無意図的な思考・想起の生起メカニズムおよびそのメタ認知に関する実験的検討

Research Project

Project/Area Number 24530911
Research Category

Grant-in-Aid for Scientific Research (C)

Research InstitutionTokyo Gakugei University

Principal Investigator

関口 貴裕  東京学芸大学, 教育学部, 准教授 (90334458)

Project Period (FY) 2012-04-01 – 2015-03-31
Keywords無意図的想起 / マインドワンダリング / 不随意記憶 / メタ認知 / モニタリング / 実行機能
Research Abstract

平成24年度は,無意図的思考(マインドワンダリング)の認知メカニズムについて,以下の2つの検討を行った。
1.無意図的思考の気づきをもたらすメタ認知機構の検討: 無意図的思考はその生起に気づくことで制御的に停止することができる。この気づきの仕組みとしてSmallwood & Schooler (2006)は,注意資源を要するメタ認知機構が無意図的思考の生起をモニタリングしていると主張するが,それを実証するデータは少ない。そこで本年度は,無意図的思考の気づきに注意資源を要する仕組みが関与するかを調べるために,文章読解課題中に無意図的思考の生起をモニタリングすることが課題成績にどのように影響するかを検討した。実験の結果,課題中に外的刺激の出現をモニタリングすることで読文時間が遅延したのに対し,無意図的思考生起のモニタリングは読文時間に影響しなかった。この結果から,無意図的思考生起のモニタリングが注意資源を要しないプロセスで行われている可能性が示唆された。
2.無意図的思考の生起に関わる認知能力: McVay & Kane (2010)は無意図的思考の生起に実行機能が関与することを示している。しかしながら,実行機能は複数の能力からなる概念であり,これだけではどのような認知能力が無意図的思考の生起に影響しているかが分からない。そこで本年度は,無意図的思考生起に関わる認知能力をより詳しく検討するために,無意図的思考生起の個人差と作動記憶更新,課題切り替え,抑制の各能力の個人差との関係を調べた。具体的には,予備的検討として3つの能力に対応した課題,各1つの成績と無意図的思考傾向の一次相関を調べた。その結果,無意図的思考傾向と作動記憶更新能力の間にのみ,弱い負の相関が見いだされた。本年度後半ではさらに,潜在変数分析による検討の準備として,それぞれの能力を測定する課題を各3つ作成した。

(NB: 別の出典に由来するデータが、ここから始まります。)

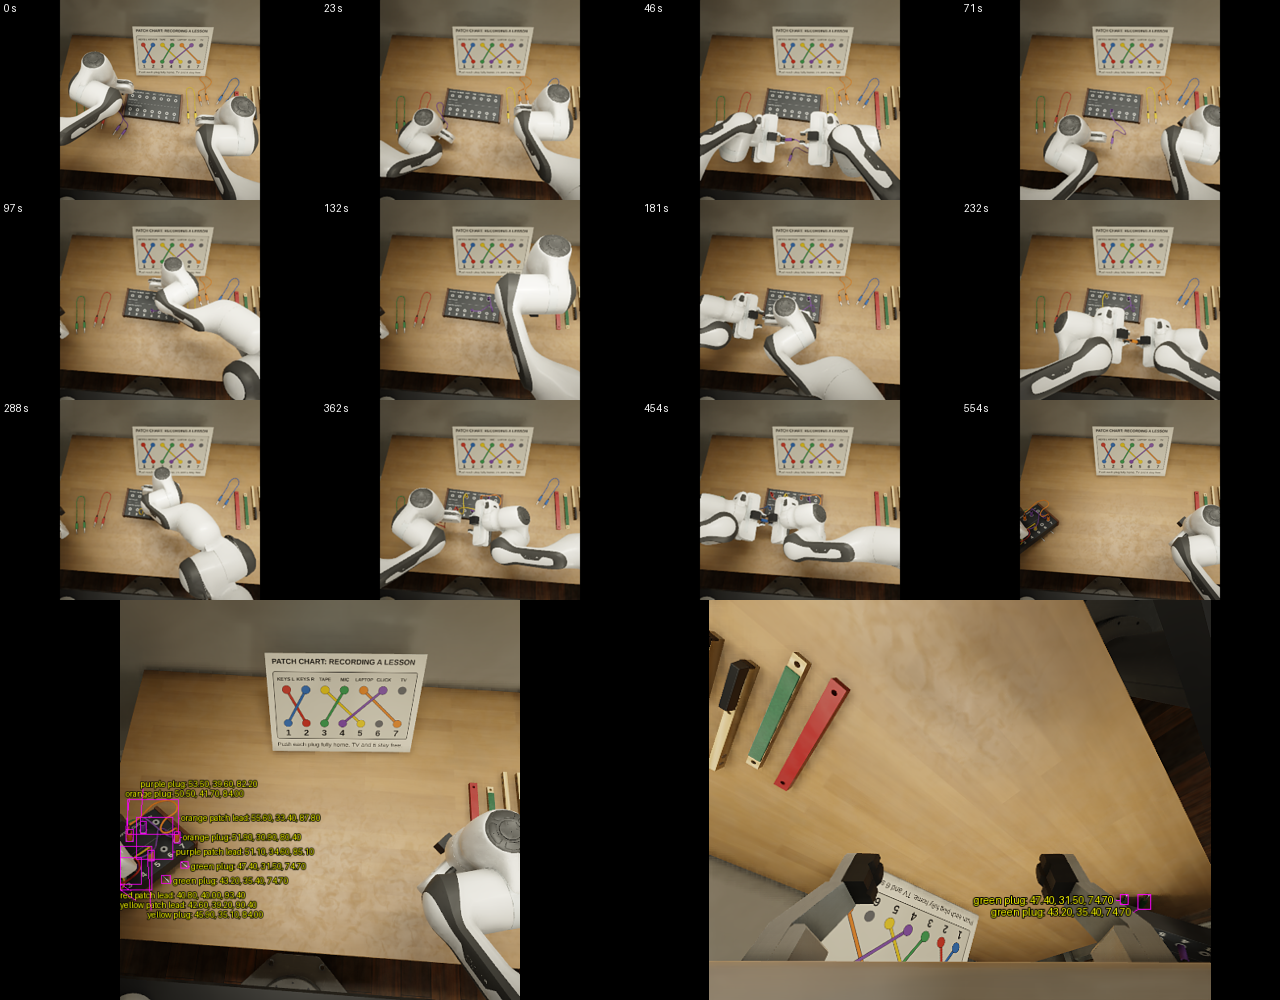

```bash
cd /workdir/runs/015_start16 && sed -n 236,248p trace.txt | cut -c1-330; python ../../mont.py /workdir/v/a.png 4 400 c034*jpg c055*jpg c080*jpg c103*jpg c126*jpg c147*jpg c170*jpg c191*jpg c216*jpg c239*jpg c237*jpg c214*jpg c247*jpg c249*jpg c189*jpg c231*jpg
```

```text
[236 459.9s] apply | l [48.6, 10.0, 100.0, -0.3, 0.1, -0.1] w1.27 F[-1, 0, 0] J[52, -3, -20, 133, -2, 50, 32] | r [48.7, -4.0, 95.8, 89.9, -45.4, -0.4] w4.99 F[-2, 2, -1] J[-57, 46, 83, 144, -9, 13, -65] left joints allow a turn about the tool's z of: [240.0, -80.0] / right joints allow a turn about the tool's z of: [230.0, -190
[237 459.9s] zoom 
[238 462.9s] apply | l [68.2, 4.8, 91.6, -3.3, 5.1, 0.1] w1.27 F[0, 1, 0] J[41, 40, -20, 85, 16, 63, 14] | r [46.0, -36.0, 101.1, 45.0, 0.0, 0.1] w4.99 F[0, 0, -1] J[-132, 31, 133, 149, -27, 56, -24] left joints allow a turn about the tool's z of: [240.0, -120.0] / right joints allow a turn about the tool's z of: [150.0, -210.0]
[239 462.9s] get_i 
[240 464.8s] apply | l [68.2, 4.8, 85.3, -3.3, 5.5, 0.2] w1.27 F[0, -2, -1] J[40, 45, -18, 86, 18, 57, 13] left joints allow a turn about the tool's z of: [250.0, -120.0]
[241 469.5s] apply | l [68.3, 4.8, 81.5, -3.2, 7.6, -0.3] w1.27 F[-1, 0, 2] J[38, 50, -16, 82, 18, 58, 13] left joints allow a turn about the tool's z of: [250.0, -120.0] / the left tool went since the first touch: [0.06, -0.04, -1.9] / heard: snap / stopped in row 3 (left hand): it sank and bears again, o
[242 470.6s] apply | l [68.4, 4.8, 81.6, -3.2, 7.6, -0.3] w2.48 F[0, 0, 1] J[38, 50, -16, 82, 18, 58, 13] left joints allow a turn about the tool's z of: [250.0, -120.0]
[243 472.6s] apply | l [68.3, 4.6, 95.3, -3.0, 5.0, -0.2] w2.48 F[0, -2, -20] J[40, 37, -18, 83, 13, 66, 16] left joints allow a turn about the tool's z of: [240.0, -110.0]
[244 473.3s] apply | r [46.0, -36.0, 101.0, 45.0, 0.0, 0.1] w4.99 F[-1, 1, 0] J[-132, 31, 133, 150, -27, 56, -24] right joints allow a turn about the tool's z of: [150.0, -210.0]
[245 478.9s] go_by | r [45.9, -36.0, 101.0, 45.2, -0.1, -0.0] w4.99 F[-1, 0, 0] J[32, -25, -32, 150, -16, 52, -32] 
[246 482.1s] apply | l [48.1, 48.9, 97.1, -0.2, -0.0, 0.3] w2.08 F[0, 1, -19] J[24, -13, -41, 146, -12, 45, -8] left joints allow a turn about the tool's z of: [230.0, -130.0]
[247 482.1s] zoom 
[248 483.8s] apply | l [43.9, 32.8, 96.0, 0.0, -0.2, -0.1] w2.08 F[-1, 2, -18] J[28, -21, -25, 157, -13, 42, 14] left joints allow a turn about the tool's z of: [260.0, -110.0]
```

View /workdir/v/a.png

Current Status of Research Progress
Current Status of Research Progress

2: Research has progressed on the whole more than it was originally planned.

Reason

交付申請書に記載した研究のうち,「無意図的思考の気づきをもたらすメタ認知機構の検討」については,計画通り実験を行い,一定の成果をえることができた。ただし,無意図的思考の生起に気づくための仕組みが注意資源を要するかという問題については,null resultをもとに「必要ない」との示唆を得たに過ぎず,真に必要ないかについて,今後,様々な条件設定のもとで検討を重ねる必要がある。
また,交付申請書に記載した研究「無意図的思考の生起に関わる認知能力の検討」については,当初,100人程度の参加者を対象に多数の課題を用いてデータをとる予定であったが,本年度は,少数の課題のみを用いた予備的検討に留まった。しかしながら,この予備的検討からは課題の設計や実施方法等について多くの示唆を得ることができたため,大規模な調査を実施する前に予備調査を実施したことは適切であったと考えている。
一方で,研究目的の一つである無意図的記憶想起の認知メカニズムに関する研究は手つかずの状態であったため,来年度以降,こちらのテーマについても検討を進める必要がある。
以上より,平成24年度の研究は「おおむね順調に進展している」と自己評価した。

Strategy for Future Research Activity

平成24年度の研究成果を踏まえ,平成25年度以降は以下の研究を行い,無意図的思考・想起の生起メカニズムおよびそのメタ認知の仕組みを明らかにする。
1.無意図的思考の気づきをもたらすメタ認知機構の検討:無意図的思考の気づきをもたらす仕組みについて,主に外部刺激の役割を中心に実験的検討を行う。
2.無意図的思考の生起に関わる認知能力の検討:無意図的思考の生起と実行機能の関係について,実行機能を作動記憶更新,課題切り替え,抑制の3つの能力に分けて検討する。具体的には, 約150名の参加者に対し実行機能の下位能力の測定課題と無意図的思考傾向の測定課題を実施し,その結果を構造方程式モデリングで分析することで,どのような認知能力が無意図的思考の生起を規定するかを明らかにする。
3.無意図的想起を検討するための実験的手法の確立:風景やフィールドなど,過去の出来事をより鮮明に想起させるキュー刺激,およびそれを用いた無意図的想起の実験手法を考案し,その有効性を検討する。さらに,ここで確立した手法を用いて無意図的想起を規定する刺激要因の検討を行う。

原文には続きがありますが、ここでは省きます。